Sibylle Ruppert

Sibylle Ruppert

Biography

Sibylle Ruppert was born during an air raid on September 8th, 1942. It was the night of the first massive bombing of Frankfurt during World War II. With a numbered tag around her neck, Sibylle was, immediately, whisked from the maternity ward down to the bomb shelter in the basement, while her mother was moved to safety under a supporting column of the hospital staircase.

She spent her infancy between the nursery and an improvised bomb shelter in which plaster fell from the ceiling whenever the bombs hit the neighborhood. In spring 1944 her parents decided to flee Frankfurt for the countryside. Sibylle’s first memories were of the shoving and screaming crowds on the platform of the train station desperately trying to climb into the overcrowded wagons.

Although the family spent the remainder of the war in relative security, they were subjected to mistreatment and greed at the hands of the farmers who gave them shelter. After the war, they were taken in by an aristocratic family that owned a castle, and Sibylle spent her early childhood years as if in a dream world. Her father was a graphic designer and young Sibylle spent hours upon hours near his desk watching as he drew. One day she seized his hand and promised him that she would paint nice colorful pictures just like him. Her first drawing surprised everyone, it was a brutal illustration of a fist striking the middle of a face – she was 6 years old.

At age of 10, she had religious enlightenment and she insisted on becoming a nun. Only the great efforts of her parents managed to dissuade her from taking up a novitiate. In school, she was not the best, except in her art classes where she far surpassed all the other students to such an extent that her instructors could not believe she painted the pictures by herself. Secretly, she took the entrance examination of the Städel Akkademie and passed it with brilliance. With the support of Prof. Battke she worked relentlessly and created up to 20 drawings a day.
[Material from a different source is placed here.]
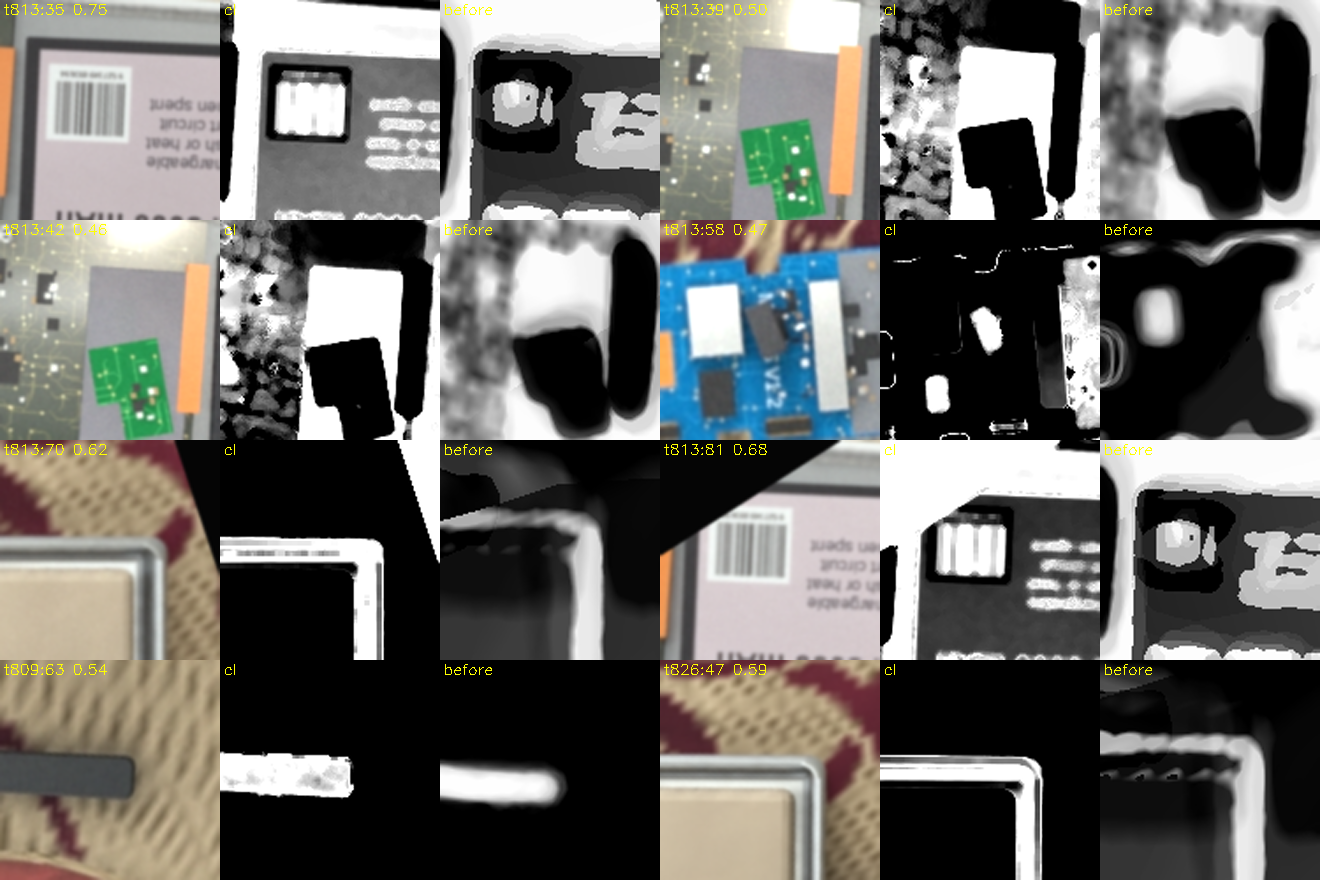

Sitting immobile, continuously, behind the drawing board she gained extra weight, so her mother signed her up in the neighborhood ballet school. Sibylle tackled her new activity with the same energy and willpower as she did the drawing, which prompted the school authorities to give her a choice: either art or dance, but not both at the same time. As soon as she turned 18 she solved the problem her own way by escaping to Paris, the city of her dreams, where she enrolled in a dance school in Clichy. During the day she followed the strict regimen of her classes, but at night she roamed the notorious streets of Pigalle and Montmartre, fascinated by the unusual characters in these neighborhoods.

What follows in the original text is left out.